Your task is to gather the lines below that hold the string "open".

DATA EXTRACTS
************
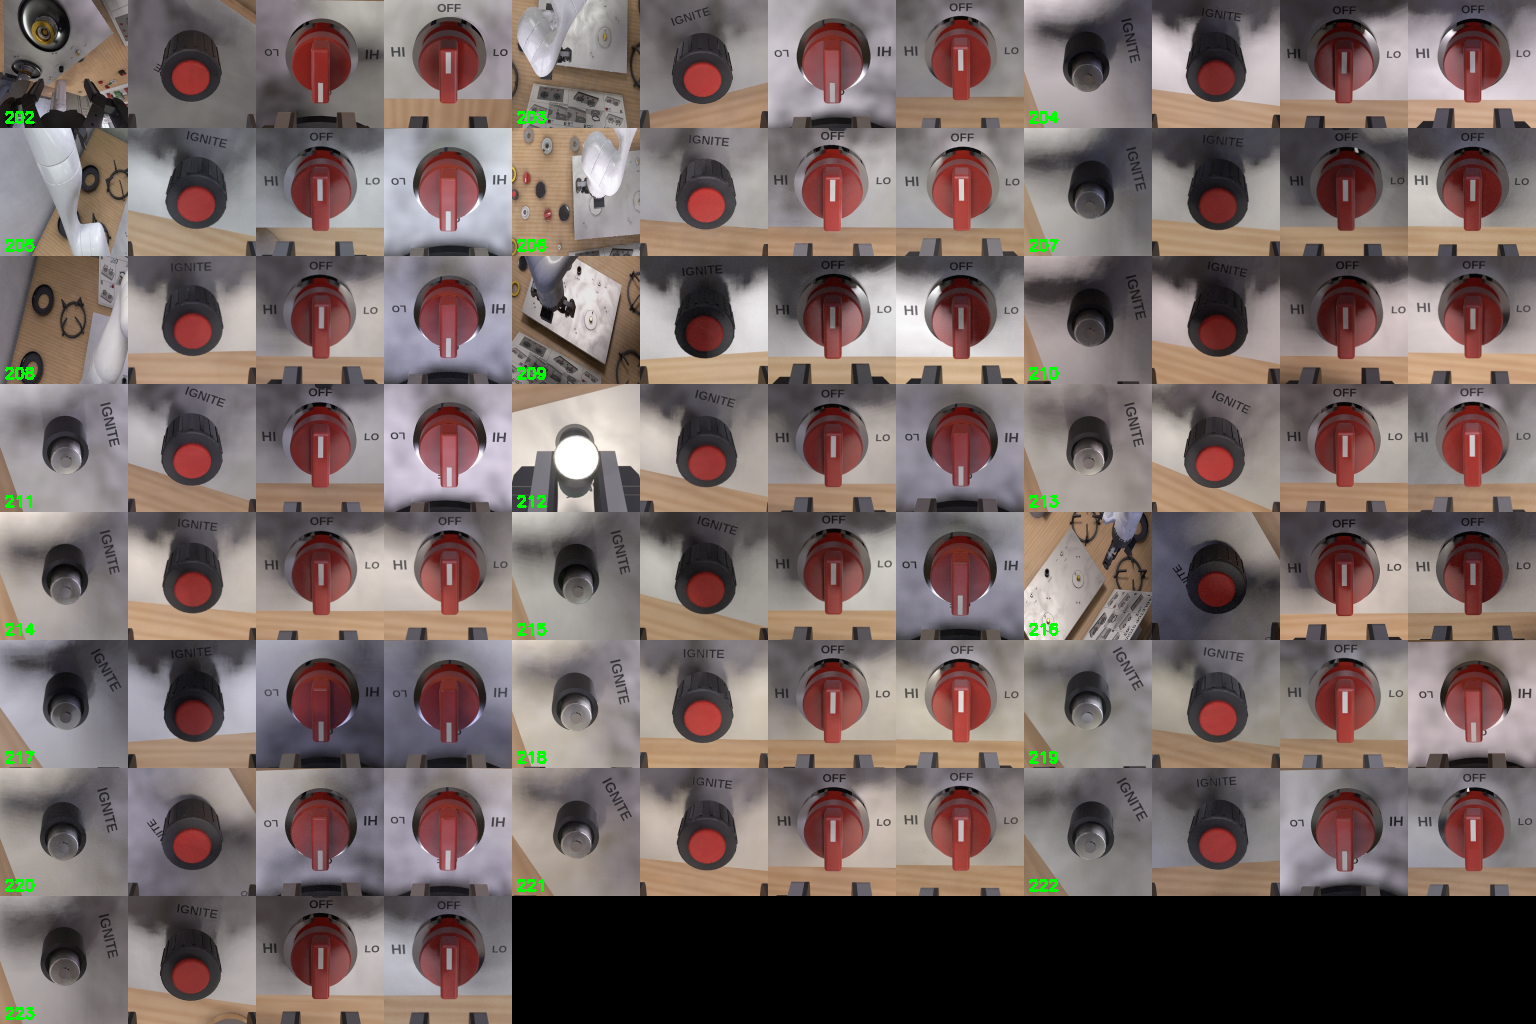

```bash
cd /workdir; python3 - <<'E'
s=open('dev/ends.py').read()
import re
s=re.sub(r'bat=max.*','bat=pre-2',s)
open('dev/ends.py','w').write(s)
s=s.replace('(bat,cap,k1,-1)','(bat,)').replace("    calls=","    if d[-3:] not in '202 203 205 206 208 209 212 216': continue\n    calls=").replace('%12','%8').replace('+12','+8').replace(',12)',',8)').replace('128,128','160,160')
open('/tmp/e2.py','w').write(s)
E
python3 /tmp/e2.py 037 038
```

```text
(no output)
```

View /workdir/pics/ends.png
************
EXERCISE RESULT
s=open('dev/ends.py').read()
open('dev/ends.py','w').write(s)
open('/tmp/e2.py','w').write(s)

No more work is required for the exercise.